PAP/EPA / DIEGO AZUBEL

Fatalny początek GP Chin. Treningi odwołane przez deszcz

Rafał Lichowicz

Kierowcy Formuły 1 wynudzili się podczas piątkowych treningów przed GP Chin. Z powodu opadów deszczu nie było możliwości rozegrania drugiej popołudniowej sesji.

Podczas porannego treningu dyrektor wyścigów FIA, Charlie Whiting pozwolił kierowcom pokonać ledwie kilka okrążeń. Przez dłuższy czas nad torem wisiała jednak czerwona flaga z powodu fatalnych warunków, które uniemożliwiały pracę helikoptera medycznego.

Zespoły w nadziei oczekiwały więc na kolejną sesję, by przygotować nowe bolidy do dobrze znanego sobie obiektu w Szanghaju. Niestety podczas drugiego treningu ani razu nad torem nie pojawiło się zielone światło.
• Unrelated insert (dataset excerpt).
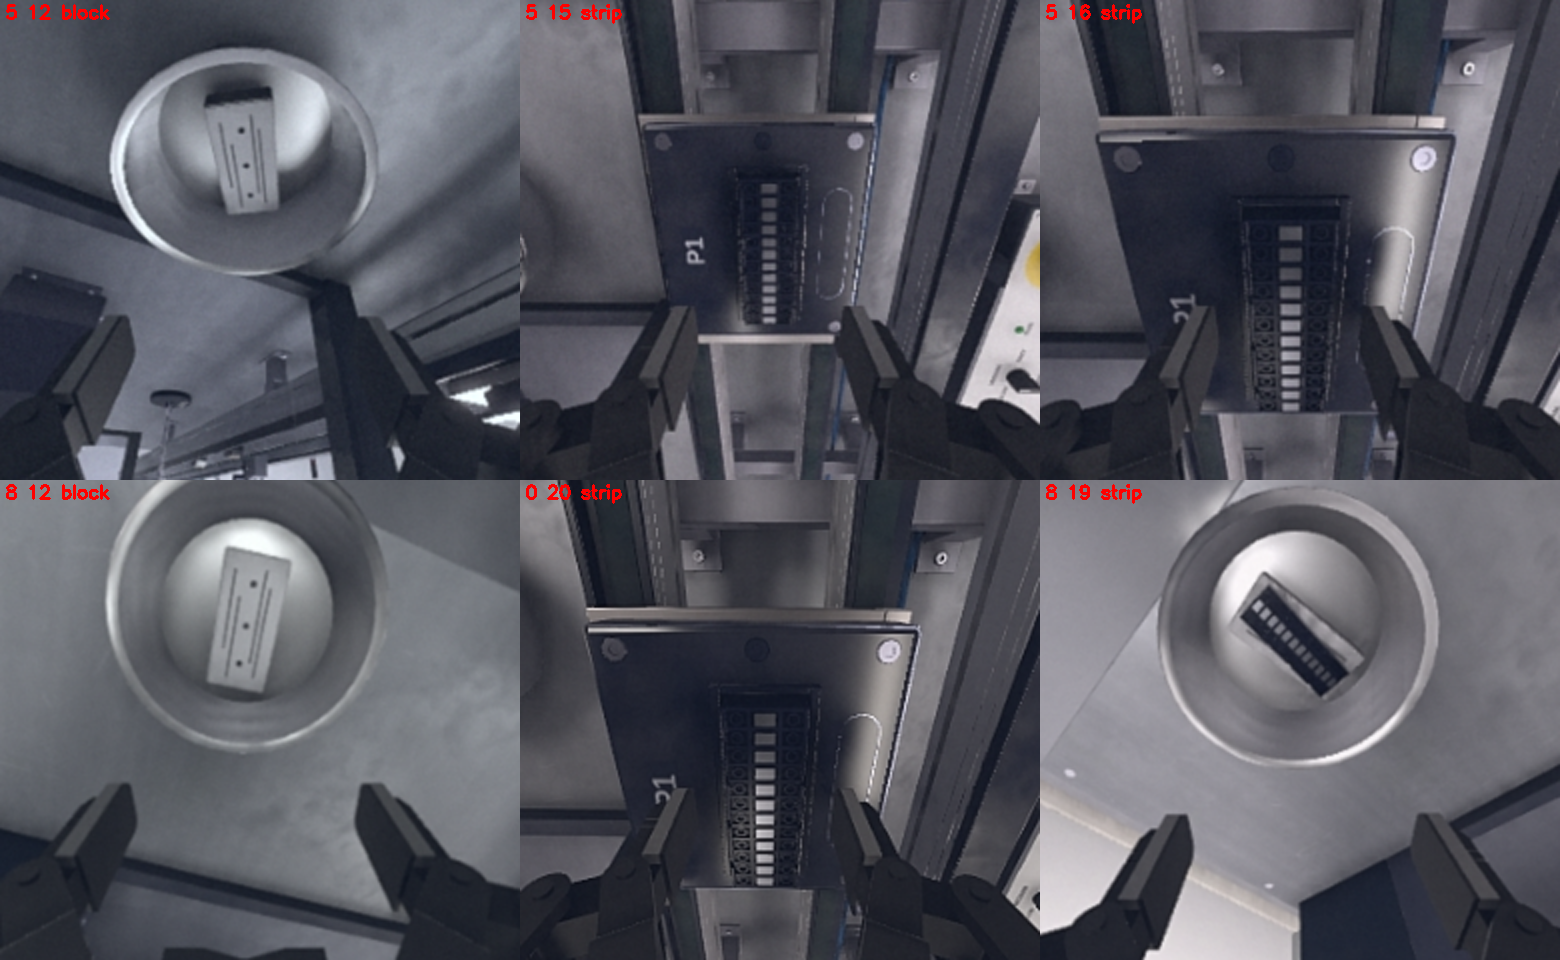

Zawodnicy spędzili półtorej godziny na oczekiwaniach w garażach swoich zespołów. Jedyną atrakcją dla kibiców zgromadzonych na trybunach był wymarsz na tor Lewisa Hamiltona. Kierowca Mercedesa najpierw z aparatem w ręce robił sobie zdjęcia z fanami, a następnie podarował kilku z nich własnoręcznie podpisaną czapkę.

ZOBACZ WIDEO #dziejesiewsporcie: ratował życie piłkarza. Dramatyczne sceny z meczu 

Jeśli pogoda będzie sprzyjać, to w sobotę zostanie rozegrana jedyna sesja treningowa przed kwalifikacjami. Oficjalnie została zaplanowana na godzinę 6 czasu polskiego. O 9 rozpocznie się walka o pola startowe. Niedzielny wyścig o GP Chin ruszy o 8:00.